Помню, в Николаеве, куда меня пригласили на лекцию, время от прибытия до встречи с людьми я проводил в отеле. По телевизору шел документальный фильм о каком-то израильском писателе (имя не помню). Тот рассказывал, как во время Великой Отечественной находился в Средней Азии в эвакуации. Время было, мягко говоря, не очень сытое. Мальчишки сбивались в уличные банды и тянули все, что попадет под руку. Наведывались на вокзал к продуктовым эшелонам. Рисковали. Рассказчик вспоминал, что его на «дело» не брали. Берегли. Слишком он был хлипкий, домашний, словом, не разбойничьего склада. Но ценили пацана за то, что он умел пересказывать книжки, которых малолетние уркаганы не читали. «Граф Монте-Кристо», «Три мушкетера»… Пацаны слушали, забывая жевать украденные яблоки. Своя доля пайки доставалась и рассказчику. Такова сила слова, сила увлекательного рассказа, и вот так парадоксально происходило у хулиганов знакомство с классикой.
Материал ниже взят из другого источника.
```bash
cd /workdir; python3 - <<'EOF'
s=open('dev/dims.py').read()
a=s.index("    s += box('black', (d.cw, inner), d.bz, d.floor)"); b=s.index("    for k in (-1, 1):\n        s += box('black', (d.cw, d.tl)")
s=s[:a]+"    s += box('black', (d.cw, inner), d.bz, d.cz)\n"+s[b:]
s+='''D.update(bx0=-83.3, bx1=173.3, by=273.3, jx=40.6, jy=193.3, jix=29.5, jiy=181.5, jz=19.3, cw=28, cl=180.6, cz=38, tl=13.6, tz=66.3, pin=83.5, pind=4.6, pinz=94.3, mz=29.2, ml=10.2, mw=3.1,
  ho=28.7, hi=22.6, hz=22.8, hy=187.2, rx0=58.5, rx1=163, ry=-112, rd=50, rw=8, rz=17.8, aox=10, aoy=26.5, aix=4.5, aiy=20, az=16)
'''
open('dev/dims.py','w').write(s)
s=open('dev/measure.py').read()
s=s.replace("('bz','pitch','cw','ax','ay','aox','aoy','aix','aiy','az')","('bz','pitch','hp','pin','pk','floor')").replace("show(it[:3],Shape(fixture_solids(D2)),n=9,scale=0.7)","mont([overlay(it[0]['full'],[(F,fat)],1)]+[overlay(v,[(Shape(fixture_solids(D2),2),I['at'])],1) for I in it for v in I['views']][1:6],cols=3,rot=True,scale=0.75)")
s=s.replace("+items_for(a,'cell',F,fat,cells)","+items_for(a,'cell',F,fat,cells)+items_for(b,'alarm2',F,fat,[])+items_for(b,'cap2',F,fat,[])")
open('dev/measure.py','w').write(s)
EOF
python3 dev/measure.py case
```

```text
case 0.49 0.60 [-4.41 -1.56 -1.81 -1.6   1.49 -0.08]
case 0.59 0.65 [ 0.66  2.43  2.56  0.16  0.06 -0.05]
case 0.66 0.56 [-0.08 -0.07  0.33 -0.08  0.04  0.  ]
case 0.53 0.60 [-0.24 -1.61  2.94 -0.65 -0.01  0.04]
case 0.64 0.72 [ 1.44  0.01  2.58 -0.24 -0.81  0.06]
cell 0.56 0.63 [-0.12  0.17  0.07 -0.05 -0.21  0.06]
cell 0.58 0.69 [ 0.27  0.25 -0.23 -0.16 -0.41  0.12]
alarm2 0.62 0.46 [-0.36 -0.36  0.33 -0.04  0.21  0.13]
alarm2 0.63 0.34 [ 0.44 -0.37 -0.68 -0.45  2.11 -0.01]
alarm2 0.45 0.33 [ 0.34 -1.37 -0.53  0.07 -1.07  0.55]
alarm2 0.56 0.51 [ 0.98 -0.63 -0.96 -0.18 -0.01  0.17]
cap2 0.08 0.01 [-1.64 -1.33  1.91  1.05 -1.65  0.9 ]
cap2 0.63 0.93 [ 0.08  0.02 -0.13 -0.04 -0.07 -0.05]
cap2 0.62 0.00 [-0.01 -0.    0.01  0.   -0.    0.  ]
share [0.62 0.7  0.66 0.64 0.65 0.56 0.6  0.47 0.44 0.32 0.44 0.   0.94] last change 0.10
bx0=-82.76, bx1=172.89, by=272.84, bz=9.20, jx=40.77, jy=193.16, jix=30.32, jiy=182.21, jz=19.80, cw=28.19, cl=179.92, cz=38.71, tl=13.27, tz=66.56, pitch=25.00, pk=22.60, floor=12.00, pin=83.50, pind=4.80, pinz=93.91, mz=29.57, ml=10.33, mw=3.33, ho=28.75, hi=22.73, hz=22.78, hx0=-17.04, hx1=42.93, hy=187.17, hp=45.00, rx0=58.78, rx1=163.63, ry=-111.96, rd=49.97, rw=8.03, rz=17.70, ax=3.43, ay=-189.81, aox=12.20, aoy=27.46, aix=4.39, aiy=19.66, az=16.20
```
Писатель также добавлял, что видел в те годы много драк, жестоких, чуть ли не насмерть. Но всегда драке предшествовал разговор. Соперники упражнялись в ругательствах. Они буквально уничтожали друг друга едкими и позорными оскорблениями. Тот, у кого запас ругательств кончался, задыхаясь от злости, лез в драку первым. Тогда я понял, – сказал тот человек, – что люди только тогда идут в бой, когда больше говорить не о чем. Следовательно, кто не хочет лить кровь, тот должен разговаривать.
Парадоксальное знакомство с классикой имеет и другие примеры. Более жуткие. В перестроечные годы, с характерным для них муссированием лагерных ужасов, на экране появился образ интеллигента-доходяги, который пересказывает романы блатным. По-моему, Зиновий Гердт играл эту роль, а сама тема взята, кажется, у Шаламова. У колымского летописца это называлось «тискать ро́ман». Доходяга, проведший всю прошедшую жизнь среди книг и прочих артефактов, оказавшись в последнем круге земного ада, в лицах, под всеобщий лагерный хохот рассказывал (непременно на жаргоне, понятном зекам) о Ромео, как тот «втюрился в биксу по имени Джульетта»; о Монте-Кристо, который «срок тянул в одиночке на острове»…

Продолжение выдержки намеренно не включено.